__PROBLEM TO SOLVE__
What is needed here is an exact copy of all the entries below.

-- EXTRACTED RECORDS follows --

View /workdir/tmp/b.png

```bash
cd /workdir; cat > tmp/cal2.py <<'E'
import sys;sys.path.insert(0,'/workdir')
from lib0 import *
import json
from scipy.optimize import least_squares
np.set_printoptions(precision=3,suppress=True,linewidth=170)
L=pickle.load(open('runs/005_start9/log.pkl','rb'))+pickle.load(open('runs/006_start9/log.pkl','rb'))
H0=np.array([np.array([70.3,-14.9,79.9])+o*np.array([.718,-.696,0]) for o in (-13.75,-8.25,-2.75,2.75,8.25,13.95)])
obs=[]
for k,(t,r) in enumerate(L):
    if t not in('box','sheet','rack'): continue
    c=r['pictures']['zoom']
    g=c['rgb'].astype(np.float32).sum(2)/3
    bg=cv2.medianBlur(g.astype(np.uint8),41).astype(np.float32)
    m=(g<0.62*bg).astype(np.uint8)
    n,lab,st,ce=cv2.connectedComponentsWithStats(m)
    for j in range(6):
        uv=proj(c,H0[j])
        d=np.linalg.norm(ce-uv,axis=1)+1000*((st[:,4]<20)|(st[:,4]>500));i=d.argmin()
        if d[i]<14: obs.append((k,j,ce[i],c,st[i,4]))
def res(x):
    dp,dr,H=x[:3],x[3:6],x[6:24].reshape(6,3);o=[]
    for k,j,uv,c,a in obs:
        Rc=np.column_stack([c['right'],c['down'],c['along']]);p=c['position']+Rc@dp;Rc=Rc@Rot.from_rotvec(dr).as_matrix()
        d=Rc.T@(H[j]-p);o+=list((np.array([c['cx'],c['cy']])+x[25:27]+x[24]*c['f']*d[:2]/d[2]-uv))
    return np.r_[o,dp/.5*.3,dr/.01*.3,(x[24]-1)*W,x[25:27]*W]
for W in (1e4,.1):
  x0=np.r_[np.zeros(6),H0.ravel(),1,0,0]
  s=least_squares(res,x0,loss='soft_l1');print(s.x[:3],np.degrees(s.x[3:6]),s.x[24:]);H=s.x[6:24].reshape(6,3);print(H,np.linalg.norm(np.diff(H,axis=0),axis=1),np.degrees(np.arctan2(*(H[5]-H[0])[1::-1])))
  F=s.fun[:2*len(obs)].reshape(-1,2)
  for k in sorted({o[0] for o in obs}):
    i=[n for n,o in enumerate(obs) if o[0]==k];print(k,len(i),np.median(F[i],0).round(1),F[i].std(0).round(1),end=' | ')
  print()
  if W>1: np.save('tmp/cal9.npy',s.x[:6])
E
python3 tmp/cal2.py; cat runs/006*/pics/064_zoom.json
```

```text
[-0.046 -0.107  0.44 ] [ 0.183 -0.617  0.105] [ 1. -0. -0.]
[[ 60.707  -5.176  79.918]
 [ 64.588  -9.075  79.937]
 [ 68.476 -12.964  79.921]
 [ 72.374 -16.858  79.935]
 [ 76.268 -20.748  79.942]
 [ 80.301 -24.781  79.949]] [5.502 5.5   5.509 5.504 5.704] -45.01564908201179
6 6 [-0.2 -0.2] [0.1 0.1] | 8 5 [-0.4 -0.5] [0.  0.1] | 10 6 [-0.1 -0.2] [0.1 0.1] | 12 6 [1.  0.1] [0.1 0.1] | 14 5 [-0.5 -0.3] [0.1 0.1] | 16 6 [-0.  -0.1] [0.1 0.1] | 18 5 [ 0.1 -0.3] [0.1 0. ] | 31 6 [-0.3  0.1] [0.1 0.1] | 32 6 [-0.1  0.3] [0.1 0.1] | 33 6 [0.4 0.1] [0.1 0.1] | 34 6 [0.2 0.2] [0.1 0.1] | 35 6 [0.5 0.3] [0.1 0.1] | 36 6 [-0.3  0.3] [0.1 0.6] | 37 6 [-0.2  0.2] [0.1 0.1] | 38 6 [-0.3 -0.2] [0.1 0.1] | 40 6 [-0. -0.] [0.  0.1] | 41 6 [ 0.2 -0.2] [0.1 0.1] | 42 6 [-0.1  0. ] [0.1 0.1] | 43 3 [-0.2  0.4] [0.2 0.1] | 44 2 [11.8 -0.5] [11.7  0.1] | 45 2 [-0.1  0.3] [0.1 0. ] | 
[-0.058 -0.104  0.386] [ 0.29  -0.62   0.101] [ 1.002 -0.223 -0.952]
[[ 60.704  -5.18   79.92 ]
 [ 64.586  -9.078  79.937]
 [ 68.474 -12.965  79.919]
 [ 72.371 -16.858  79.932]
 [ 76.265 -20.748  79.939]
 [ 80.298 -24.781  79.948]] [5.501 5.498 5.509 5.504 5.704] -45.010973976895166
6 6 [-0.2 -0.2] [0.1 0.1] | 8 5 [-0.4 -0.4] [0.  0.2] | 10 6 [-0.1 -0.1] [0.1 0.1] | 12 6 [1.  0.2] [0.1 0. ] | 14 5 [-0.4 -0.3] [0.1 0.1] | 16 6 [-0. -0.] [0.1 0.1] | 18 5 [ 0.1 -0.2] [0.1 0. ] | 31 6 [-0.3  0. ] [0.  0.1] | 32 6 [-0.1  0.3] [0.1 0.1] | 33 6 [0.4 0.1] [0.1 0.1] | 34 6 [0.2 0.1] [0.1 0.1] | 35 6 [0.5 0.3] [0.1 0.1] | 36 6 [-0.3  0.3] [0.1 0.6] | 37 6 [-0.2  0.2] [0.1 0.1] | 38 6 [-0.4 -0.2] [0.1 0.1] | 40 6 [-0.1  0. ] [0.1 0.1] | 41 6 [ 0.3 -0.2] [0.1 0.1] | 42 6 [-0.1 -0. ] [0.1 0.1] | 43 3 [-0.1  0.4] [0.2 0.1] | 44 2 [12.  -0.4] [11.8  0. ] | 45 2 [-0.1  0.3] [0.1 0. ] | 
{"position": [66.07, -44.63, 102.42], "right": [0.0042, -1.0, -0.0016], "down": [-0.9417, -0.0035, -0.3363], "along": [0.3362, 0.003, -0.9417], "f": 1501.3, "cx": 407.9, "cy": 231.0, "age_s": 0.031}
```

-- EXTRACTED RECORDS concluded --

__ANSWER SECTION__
View /workdir/tmp/b.png

```bash
cd /workdir; cat > tmp/cal2.py <<'E'
import sys;sys.path.insert(0,'/workdir')
from lib0 import *
import json
from scipy.optimize import least_squares
np.set_printoptions(precision=3,suppress=True,linewidth=170)
L=pickle.load(open('runs/005_start9/log.pkl','rb'))+pickle.load(open('runs/006_start9/log.pkl','rb'))
H0=np.array([np.array([70.3,-14.9,79.9])+o*np.array([.718,-.696,0]) for o in (-13.75,-8.25,-2.75,2.75,8.25,13.95)])
obs=[]
for k,(t,r) in enumerate(L):
    if t not in('box','sheet','rack'): continue
    c=r['pictures']['zoom']
    g=c['rgb'].astype(np.float32).sum(2)/3
    bg=cv2.medianBlur(g.astype(np.uint8),41).astype(np.float32)
    m=(g<0.62*bg).astype(np.uint8)
    n,lab,st,ce=cv2.connectedComponentsWithStats(m)
    for j in range(6):
        uv=proj(c,H0[j])
        d=np.linalg.norm(ce-uv,axis=1)+1000*((st[:,4]<20)|(st[:,4]>500));i=d.argmin()
        if d[i]<14: obs.append((k,j,ce[i],c,st[i,4]))
def res(x):
    dp,dr,H=x[:3],x[3:6],x[6:24].reshape(6,3);o=[]
    for k,j,uv,c,a in obs:
        Rc=np.column_stack([c['right'],c['down'],c['along']]);p=c['position']+Rc@dp;Rc=Rc@Rot.from_rotvec(dr).as_matrix()
        d=Rc.T@(H[j]-p);o+=list((np.array([c['cx'],c['cy']])+x[25:27]+x[24]*c['f']*d[:2]/d[2]-uv))
    return np.r_[o,dp/.5*.3,dr/.01*.3,(x[24]-1)*W,x[25:27]*W]
for W in (1e4,.1):
  x0=np.r_[np.zeros(6),H0.ravel(),1,0,0]
  s=least_squares(res,x0,loss='soft_l1');print(s.x[:3],np.degrees(s.x[3:6]),s.x[24:]);H=s.x[6:24].reshape(6,3);print(H,np.linalg.norm(np.diff(H,axis=0),axis=1),np.degrees(np.arctan2(*(H[5]-H[0])[1::-1])))
  F=s.fun[:2*len(obs)].reshape(-1,2)
  for k in sorted({o[0] for o in obs}):
    i=[n for n,o in enumerate(obs) if o[0]==k];print(k,len(i),np.median(F[i],0).round(1),F[i].std(0).round(1),end=' | ')
  print()
  if W>1: np.save('tmp/cal9.npy',s.x[:6])
E
python3 tmp/cal2.py; cat runs/006*/pics/064_zoom.json
```

```text
[-0.046 -0.107  0.44 ] [ 0.183 -0.617  0.105] [ 1. -0. -0.]
[[ 60.707  -5.176  79.918]
 [ 64.588  -9.075  79.937]
 [ 68.476 -12.964  79.921]
 [ 72.374 -16.858  79.935]
 [ 76.268 -20.748  79.942]
 [ 80.301 -24.781  79.949]] [5.502 5.5   5.509 5.504 5.704] -45.01564908201179
6 6 [-0.2 -0.2] [0.1 0.1] | 8 5 [-0.4 -0.5] [0.  0.1] | 10 6 [-0.1 -0.2] [0.1 0.1] | 12 6 [1.  0.1] [0.1 0.1] | 14 5 [-0.5 -0.3] [0.1 0.1] | 16 6 [-0.  -0.1] [0.1 0.1] | 18 5 [ 0.1 -0.3] [0.1 0. ] | 31 6 [-0.3  0.1] [0.1 0.1] | 32 6 [-0.1  0.3] [0.1 0.1] | 33 6 [0.4 0.1] [0.1 0.1] | 34 6 [0.2 0.2] [0.1 0.1] | 35 6 [0.5 0.3] [0.1 0.1] | 36 6 [-0.3  0.3] [0.1 0.6] | 37 6 [-0.2  0.2] [0.1 0.1] | 38 6 [-0.3 -0.2] [0.1 0.1] | 40 6 [-0. -0.] [0.  0.1] | 41 6 [ 0.2 -0.2] [0.1 0.1] | 42 6 [-0.1  0. ] [0.1 0.1] | 43 3 [-0.2  0.4] [0.2 0.1] | 44 2 [11.8 -0.5] [11.7  0.1] | 45 2 [-0.1  0.3] [0.1 0. ] | 
[-0.058 -0.104  0.386] [ 0.29  -0.62   0.101] [ 1.002 -0.223 -0.952]
[[ 60.704  -5.18   79.92 ]
 [ 64.586  -9.078  79.937]
 [ 68.474 -12.965  79.919]
 [ 72.371 -16.858  79.932]
 [ 76.265 -20.748  79.939]
 [ 80.298 -24.781  79.948]] [5.501 5.498 5.509 5.504 5.704] -45.010973976895166
6 6 [-0.2 -0.2] [0.1 0.1] | 8 5 [-0.4 -0.4] [0.  0.2] | 10 6 [-0.1 -0.1] [0.1 0.1] | 12 6 [1.  0.2] [0.1 0. ] | 14 5 [-0.4 -0.3] [0.1 0.1] | 16 6 [-0. -0.] [0.1 0.1] | 18 5 [ 0.1 -0.2] [0.1 0. ] | 31 6 [-0.3  0. ] [0.  0.1] | 32 6 [-0.1  0.3] [0.1 0.1] | 33 6 [0.4 0.1] [0.1 0.1] | 34 6 [0.2 0.1] [0.1 0.1] | 35 6 [0.5 0.3] [0.1 0.1] | 36 6 [-0.3  0.3] [0.1 0.6] | 37 6 [-0.2  0.2] [0.1 0.1] | 38 6 [-0.4 -0.2] [0.1 0.1] | 40 6 [-0.1  0. ] [0.1 0.1] | 41 6 [ 0.3 -0.2] [0.1 0.1] | 42 6 [-0.1 -0. ] [0.1 0.1] | 43 3 [-0.1  0.4] [0.2 0.1] | 44 2 [12.  -0.4] [11.8  0. ] | 45 2 [-0.1  0.3] [0.1 0. ] | 
{"position": [66.07, -44.63, 102.42], "right": [0.0042, -1.0, -0.0016], "down": [-0.9417, -0.0035, -0.3363], "along": [0.3362, 0.003, -0.9417], "f": 1501.3, "cx": 407.9, "cy": 231.0, "age_s": 0.031}
```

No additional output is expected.